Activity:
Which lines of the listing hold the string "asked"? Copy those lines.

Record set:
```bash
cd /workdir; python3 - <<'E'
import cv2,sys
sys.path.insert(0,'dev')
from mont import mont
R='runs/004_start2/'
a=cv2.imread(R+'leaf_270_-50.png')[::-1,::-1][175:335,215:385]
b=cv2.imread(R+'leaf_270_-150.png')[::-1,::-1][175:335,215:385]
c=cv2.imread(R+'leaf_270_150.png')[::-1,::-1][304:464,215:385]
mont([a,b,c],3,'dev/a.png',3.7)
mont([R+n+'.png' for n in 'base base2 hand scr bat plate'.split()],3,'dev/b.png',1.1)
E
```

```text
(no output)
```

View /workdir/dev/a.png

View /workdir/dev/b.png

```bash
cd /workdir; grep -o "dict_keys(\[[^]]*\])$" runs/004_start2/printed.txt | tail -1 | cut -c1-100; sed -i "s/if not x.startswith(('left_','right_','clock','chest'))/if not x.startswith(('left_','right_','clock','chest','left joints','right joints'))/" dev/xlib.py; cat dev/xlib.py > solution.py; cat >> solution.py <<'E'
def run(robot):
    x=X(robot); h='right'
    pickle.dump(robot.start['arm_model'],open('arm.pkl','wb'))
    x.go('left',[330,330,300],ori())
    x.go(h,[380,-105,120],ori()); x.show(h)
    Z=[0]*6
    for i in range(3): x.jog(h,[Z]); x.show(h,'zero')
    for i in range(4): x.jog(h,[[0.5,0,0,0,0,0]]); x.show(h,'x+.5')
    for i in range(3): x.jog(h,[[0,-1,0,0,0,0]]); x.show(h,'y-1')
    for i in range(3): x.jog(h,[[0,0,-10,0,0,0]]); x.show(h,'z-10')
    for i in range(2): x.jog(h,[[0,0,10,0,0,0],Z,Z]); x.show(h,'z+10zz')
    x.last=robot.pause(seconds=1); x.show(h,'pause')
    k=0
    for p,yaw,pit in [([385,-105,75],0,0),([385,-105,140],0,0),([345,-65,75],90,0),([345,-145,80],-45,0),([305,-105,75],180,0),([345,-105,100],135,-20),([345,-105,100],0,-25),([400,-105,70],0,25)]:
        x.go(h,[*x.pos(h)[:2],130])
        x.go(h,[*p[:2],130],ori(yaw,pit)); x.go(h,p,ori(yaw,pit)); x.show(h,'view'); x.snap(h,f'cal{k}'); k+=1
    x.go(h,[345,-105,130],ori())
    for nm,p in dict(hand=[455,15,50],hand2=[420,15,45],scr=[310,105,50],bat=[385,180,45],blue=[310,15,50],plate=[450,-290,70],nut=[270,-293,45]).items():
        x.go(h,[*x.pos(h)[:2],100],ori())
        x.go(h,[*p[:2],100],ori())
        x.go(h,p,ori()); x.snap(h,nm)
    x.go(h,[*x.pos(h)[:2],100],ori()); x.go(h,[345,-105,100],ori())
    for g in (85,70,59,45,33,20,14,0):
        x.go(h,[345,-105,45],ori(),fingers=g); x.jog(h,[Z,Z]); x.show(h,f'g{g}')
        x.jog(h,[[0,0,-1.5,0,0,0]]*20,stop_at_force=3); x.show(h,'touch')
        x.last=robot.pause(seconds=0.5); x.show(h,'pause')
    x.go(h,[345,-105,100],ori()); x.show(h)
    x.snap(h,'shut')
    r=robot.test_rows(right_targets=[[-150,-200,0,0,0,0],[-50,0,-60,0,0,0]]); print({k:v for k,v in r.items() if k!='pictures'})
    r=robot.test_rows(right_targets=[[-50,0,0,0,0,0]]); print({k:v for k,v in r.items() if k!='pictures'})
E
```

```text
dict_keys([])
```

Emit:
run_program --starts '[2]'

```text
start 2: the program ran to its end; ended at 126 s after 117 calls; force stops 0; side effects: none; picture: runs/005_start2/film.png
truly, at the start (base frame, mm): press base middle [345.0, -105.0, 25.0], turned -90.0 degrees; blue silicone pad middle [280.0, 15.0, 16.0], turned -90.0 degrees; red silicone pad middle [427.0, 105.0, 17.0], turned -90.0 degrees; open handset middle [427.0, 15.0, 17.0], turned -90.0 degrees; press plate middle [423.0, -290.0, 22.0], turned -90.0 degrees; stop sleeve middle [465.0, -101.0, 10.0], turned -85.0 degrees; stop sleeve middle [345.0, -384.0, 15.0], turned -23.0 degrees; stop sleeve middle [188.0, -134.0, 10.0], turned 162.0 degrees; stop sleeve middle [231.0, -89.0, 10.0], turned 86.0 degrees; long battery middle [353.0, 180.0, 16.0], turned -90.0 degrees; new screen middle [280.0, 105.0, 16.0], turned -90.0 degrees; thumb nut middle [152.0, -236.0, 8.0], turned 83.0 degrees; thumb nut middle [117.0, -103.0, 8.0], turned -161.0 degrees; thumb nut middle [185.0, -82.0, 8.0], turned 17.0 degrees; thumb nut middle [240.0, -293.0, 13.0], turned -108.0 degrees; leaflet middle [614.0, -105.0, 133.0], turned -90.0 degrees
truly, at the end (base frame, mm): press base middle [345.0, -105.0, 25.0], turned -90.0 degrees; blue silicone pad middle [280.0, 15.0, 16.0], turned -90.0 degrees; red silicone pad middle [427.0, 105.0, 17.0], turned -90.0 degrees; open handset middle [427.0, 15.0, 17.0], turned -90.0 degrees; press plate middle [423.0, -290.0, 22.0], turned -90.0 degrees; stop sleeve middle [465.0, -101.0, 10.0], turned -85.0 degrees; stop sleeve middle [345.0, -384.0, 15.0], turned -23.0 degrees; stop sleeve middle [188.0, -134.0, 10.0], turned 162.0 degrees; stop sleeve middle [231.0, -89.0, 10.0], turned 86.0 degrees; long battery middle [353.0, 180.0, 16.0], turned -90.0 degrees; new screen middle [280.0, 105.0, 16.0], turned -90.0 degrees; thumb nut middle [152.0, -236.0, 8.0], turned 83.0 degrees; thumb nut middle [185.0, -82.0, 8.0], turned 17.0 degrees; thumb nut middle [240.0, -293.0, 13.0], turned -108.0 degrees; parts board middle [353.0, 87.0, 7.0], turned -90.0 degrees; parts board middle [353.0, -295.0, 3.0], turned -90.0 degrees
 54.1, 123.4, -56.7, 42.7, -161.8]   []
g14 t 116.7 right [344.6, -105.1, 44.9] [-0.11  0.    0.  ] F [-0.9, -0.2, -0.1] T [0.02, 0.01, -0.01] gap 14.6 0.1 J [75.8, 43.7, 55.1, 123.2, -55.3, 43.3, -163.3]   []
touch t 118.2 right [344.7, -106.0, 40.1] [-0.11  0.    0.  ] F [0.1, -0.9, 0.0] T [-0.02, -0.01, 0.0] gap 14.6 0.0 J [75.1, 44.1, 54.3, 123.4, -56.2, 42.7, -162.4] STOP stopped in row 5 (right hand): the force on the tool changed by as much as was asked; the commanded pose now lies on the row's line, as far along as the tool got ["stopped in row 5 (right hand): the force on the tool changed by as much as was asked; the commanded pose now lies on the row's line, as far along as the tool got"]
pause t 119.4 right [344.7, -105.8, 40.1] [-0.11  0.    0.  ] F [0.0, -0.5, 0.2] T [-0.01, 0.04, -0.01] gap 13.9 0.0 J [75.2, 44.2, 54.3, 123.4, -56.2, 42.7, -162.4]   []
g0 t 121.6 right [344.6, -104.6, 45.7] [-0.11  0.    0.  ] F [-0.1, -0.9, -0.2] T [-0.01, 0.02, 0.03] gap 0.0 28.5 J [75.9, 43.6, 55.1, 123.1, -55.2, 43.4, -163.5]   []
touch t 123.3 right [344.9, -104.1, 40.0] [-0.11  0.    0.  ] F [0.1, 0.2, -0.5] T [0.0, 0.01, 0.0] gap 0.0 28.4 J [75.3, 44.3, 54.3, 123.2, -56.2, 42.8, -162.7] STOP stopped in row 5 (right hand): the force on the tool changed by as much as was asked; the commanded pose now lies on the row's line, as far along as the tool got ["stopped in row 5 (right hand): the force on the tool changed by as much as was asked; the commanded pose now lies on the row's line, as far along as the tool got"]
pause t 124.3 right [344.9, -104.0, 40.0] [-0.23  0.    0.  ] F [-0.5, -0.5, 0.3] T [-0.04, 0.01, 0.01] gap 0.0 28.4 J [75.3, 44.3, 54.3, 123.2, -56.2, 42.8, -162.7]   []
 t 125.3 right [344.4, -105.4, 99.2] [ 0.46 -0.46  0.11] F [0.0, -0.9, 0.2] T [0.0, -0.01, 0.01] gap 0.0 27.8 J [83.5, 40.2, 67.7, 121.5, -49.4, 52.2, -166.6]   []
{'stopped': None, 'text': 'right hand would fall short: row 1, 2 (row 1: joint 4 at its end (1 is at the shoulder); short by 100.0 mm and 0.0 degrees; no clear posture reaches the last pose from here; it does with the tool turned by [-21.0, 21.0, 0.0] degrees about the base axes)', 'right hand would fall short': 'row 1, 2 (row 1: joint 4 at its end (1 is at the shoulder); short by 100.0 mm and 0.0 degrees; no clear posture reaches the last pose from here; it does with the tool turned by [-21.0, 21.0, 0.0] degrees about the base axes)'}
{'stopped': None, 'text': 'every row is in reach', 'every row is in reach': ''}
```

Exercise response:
touch t 118.2 right [344.7, -106.0, 40.1] [-0.11  0.    0.  ] F [0.1, -0.9, 0.0] T [-0.02, -0.01, 0.0] gap 14.6 0.0 J [75.1, 44.1, 54.3, 123.4, -56.2, 42.7, -162.4] STOP stopped in row 5 (right hand): the force on the tool changed by as much as was asked; the commanded pose now lies on the row's line, as far along as the tool got ["stopped in row 5 (right hand): the force on the tool changed by as much as was asked; the commanded pose now lies on the row's line, as far along as the tool got"]
touch t 123.3 right [344.9, -104.1, 40.0] [-0.11  0.    0.  ] F [0.1, 0.2, -0.5] T [0.0, 0.01, 0.0] gap 0.0 28.4 J [75.3, 44.3, 54.3, 123.2, -56.2, 42.8, -162.7] STOP stopped in row 5 (right hand): the force on the tool changed by as much as was asked; the commanded pose now lies on the row's line, as far along as the tool got ["stopped in row 5 (right hand): the force on the tool changed by as much as was asked; the commanded pose now lies on the row's line, as far along as the tool got"]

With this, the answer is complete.